繊維ニュース

帝人フロンティア/環境対応素材の展開領域拡大/感性訴求でファッション深耕

2019年11月22日 (金曜日)

 帝人フロンティアは、ペットボトルリサイクルポリエステル繊維「エコペット」などの環境対応素材の展開領域を広げている。アウトドア用途などでの採用が先行していたが、糸種が増えたことでドレープ性をはじめとする感性面の訴求も可能になった。ファッションブランドをはじめ、多用途に提案を強める。

 エコペットは1995年に販売を開始した、マテリアルリサイクル技術によるポリエステル繊維。短繊維での展開を主軸としてきたが、2014年に長繊維の生産を始め、現在では細繊度糸や中空糸、異型断面糸を作ることができる。ドレープ性に富んだ風合いの付与や触感に変化を持たせられる。

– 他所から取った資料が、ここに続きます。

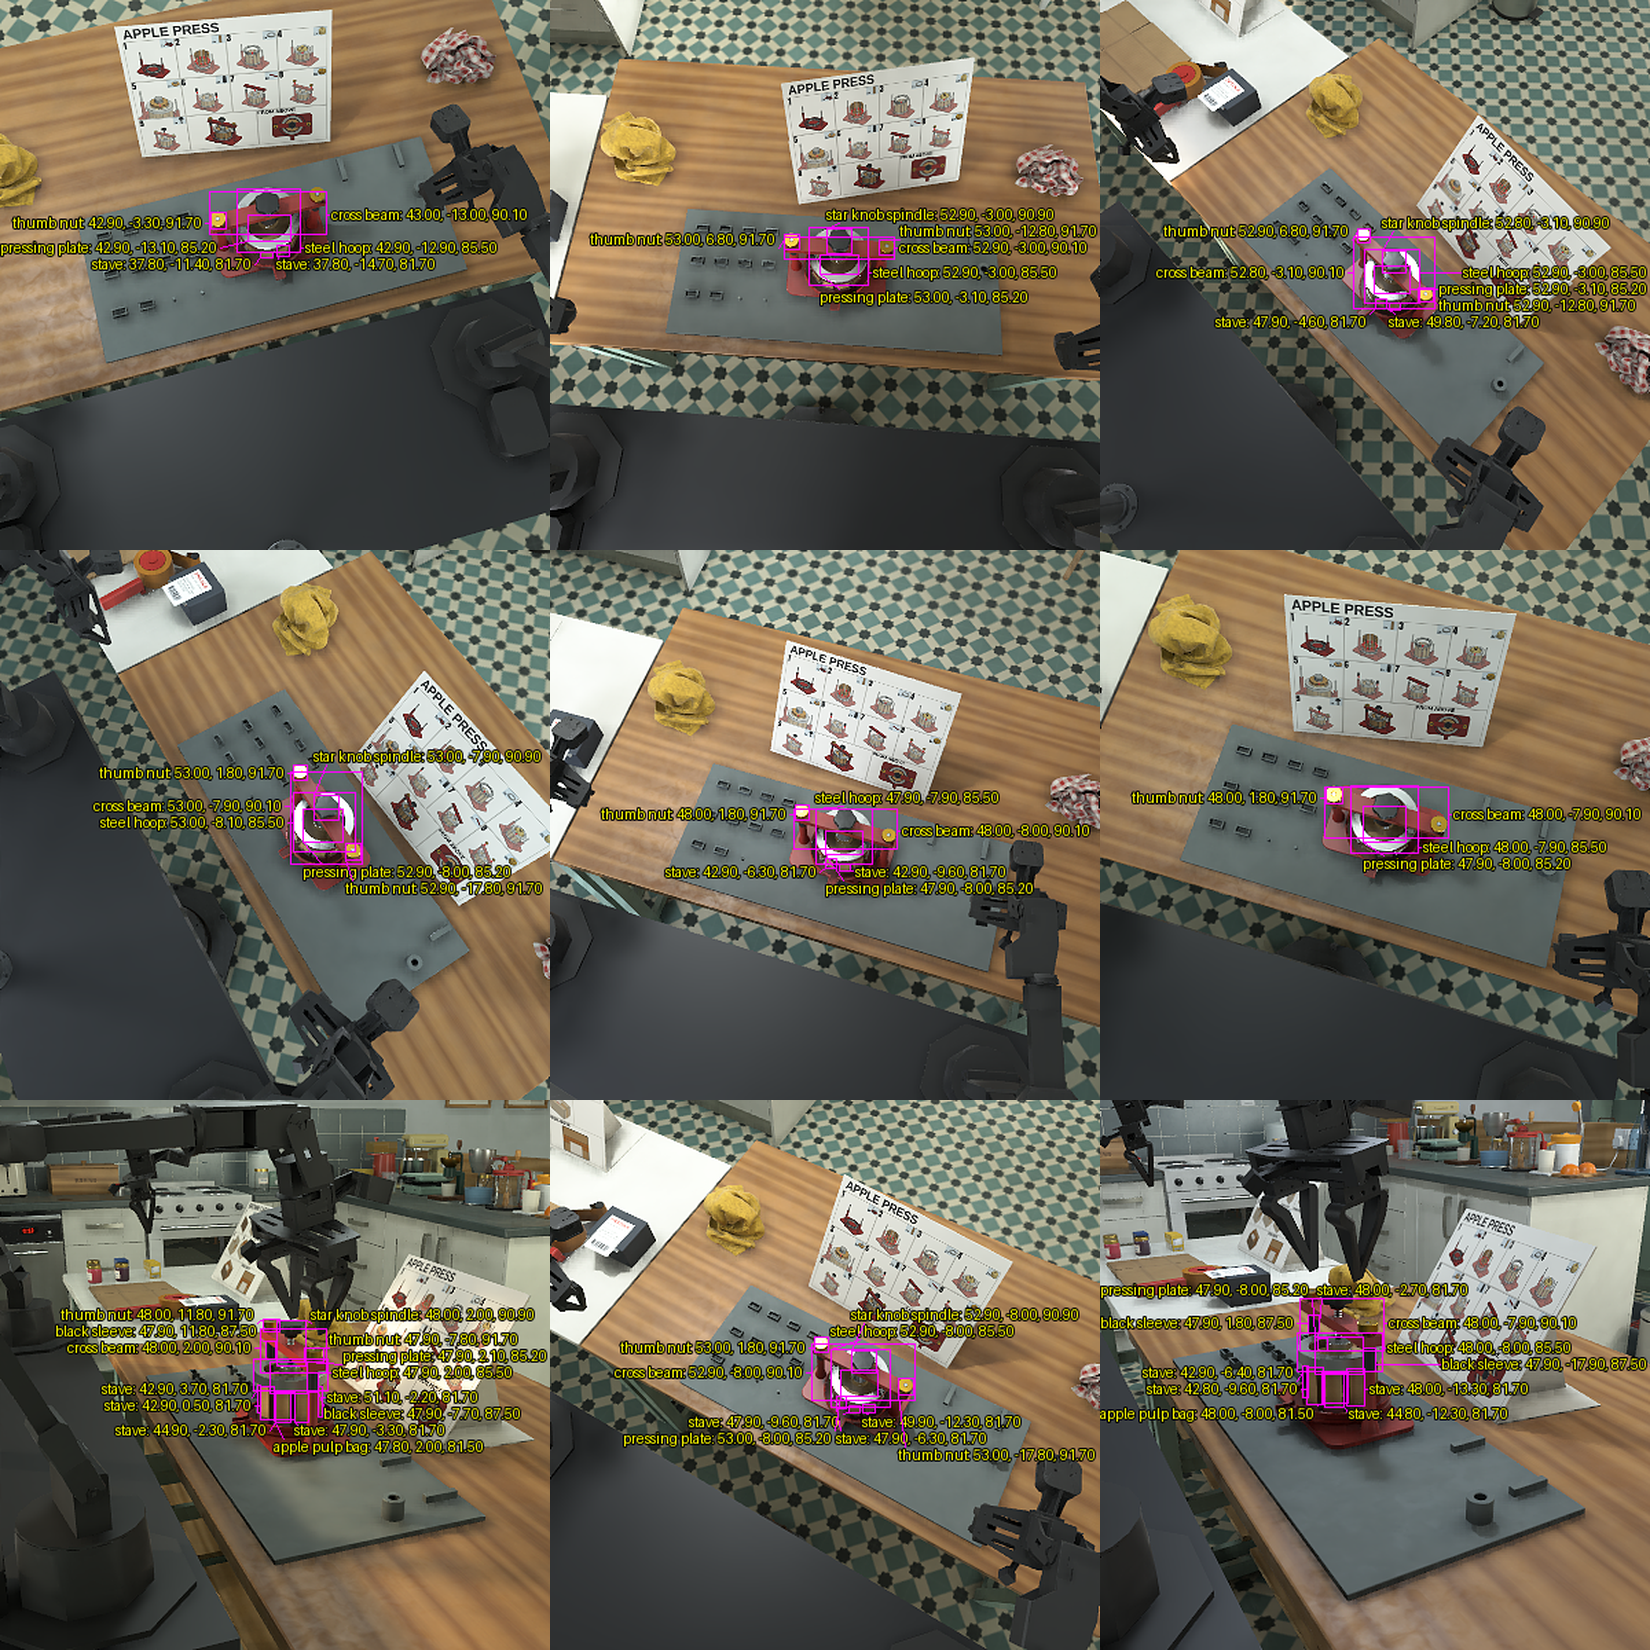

 これによってアウトドアやスポーツ、ユニフォームをはじめとする用途に加え、婦人ファッションや紳士用途でも使いやすくなった。サステイナビリティー(持続可能性)への対応が不可欠な海外ファッションブランドでの採用が増えているほか、国内顧客の関心も集めている。

 衣料品ではエコペットの長繊維100%使いの横編み製品などの展開も可能にし、雑貨類でも活用が進む。和紙製造卸の大直(山梨県市川三郷町)が自社ブランド「紙和」でエコペットを使った和紙「ハードナオロン」を用いたステーショナリーなどを販売。今後は海外の製品展示会への両社共同出展も検討する。

 そのほか、人工皮革「コードレ」やポリエステル製縦型不織布「V―Lap」、ミシン糸などでもリサイクルポリエステルを使った商品をラインアップ。ポリトリメチレン・テレフタレート(PTT)繊維「ソロテックス」ではエチレングリコールに植物由来原料を使ったタイプもそろえる。

 これらの環境対応素材は生地商社による備蓄販売も始まっている。「生地商社との連携が深まり、これまでフォローできていなかった顧客にも生地を提供することができるようになった」と強調する。